“The time has come for the Mongolian government to take Oyu Tolgoi matters into its own hands,” Elbegdorj says to cheers from the lawmakers. His demands include giving Mongolian employees more management positions on the project, which is scheduled to begin exporting copper concentrate by June.
Few things matter more in the political and economic life of this landlocked country of 2.8 million people than foreign investment to develop its mineral wealth. Mining money has spawned gleaming office towers, pricey gated communities and luxury-car dealerships in the capital. And yet, half of all Mongolians still live like their nomadic ancestors in circular felt yurts.
Minegolia, to use a nickname that’s become more common during the mining boom, remains a poor country.

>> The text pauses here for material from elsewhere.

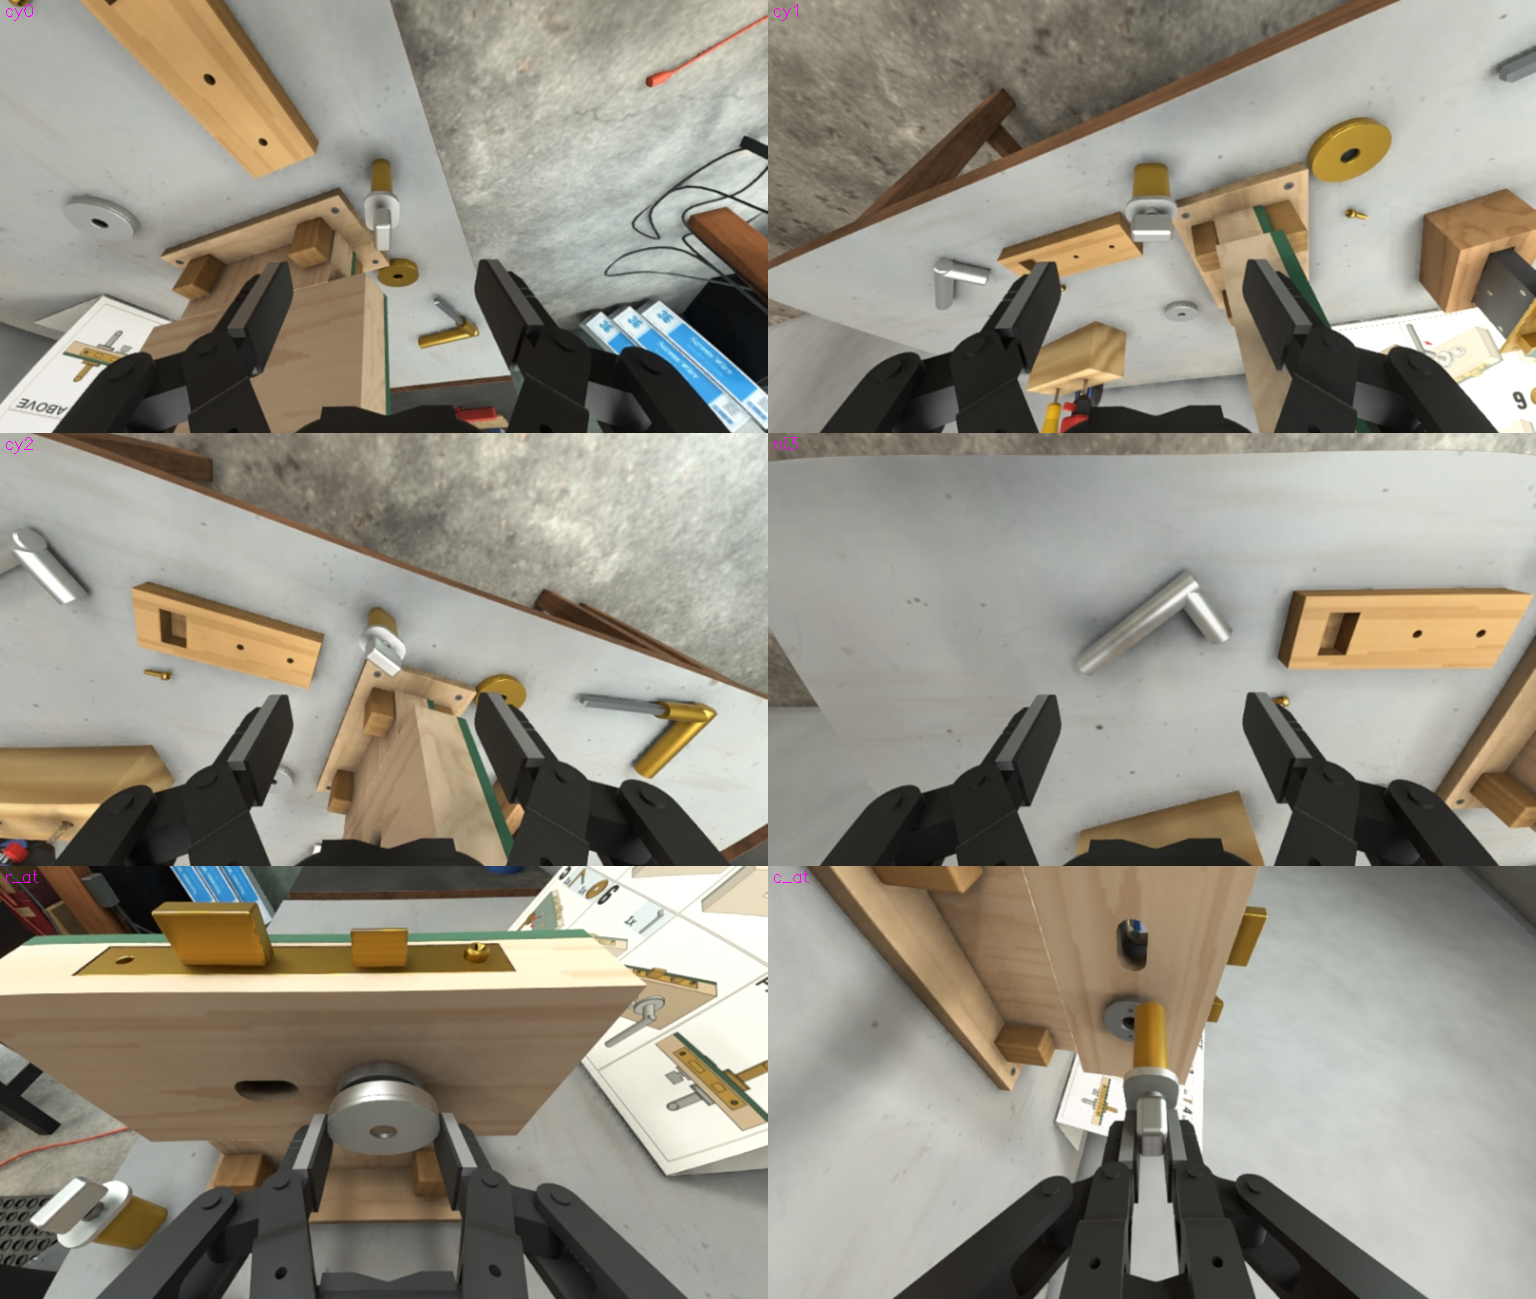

About 30 percent of the population lived in poverty in 2011, according to the government, although that was an improvement from 40 percent in 2010, before the start of payouts funded by mine proceeds.
Puntsag Tsagaan, the president’s chief of staff, says he doesn’t want to see his country turned into Minegolia. Mineral wealth should be exploited cautiously and benefit the people, he says: “It does not have to be unlocked in a generation.”
Mongolia’s gross domestic product expanded 12.3 percent last year to $10 billion. Economists expect 15 percent growth this year. Oyu Tolgoi, which means Turquoise Hill, will be the largest contributor to the economy once it’s fully operational. With fees, royalties and the government stake, as much as 71 percent of profits will go to Mongolians, the International Monetary Fund estimates.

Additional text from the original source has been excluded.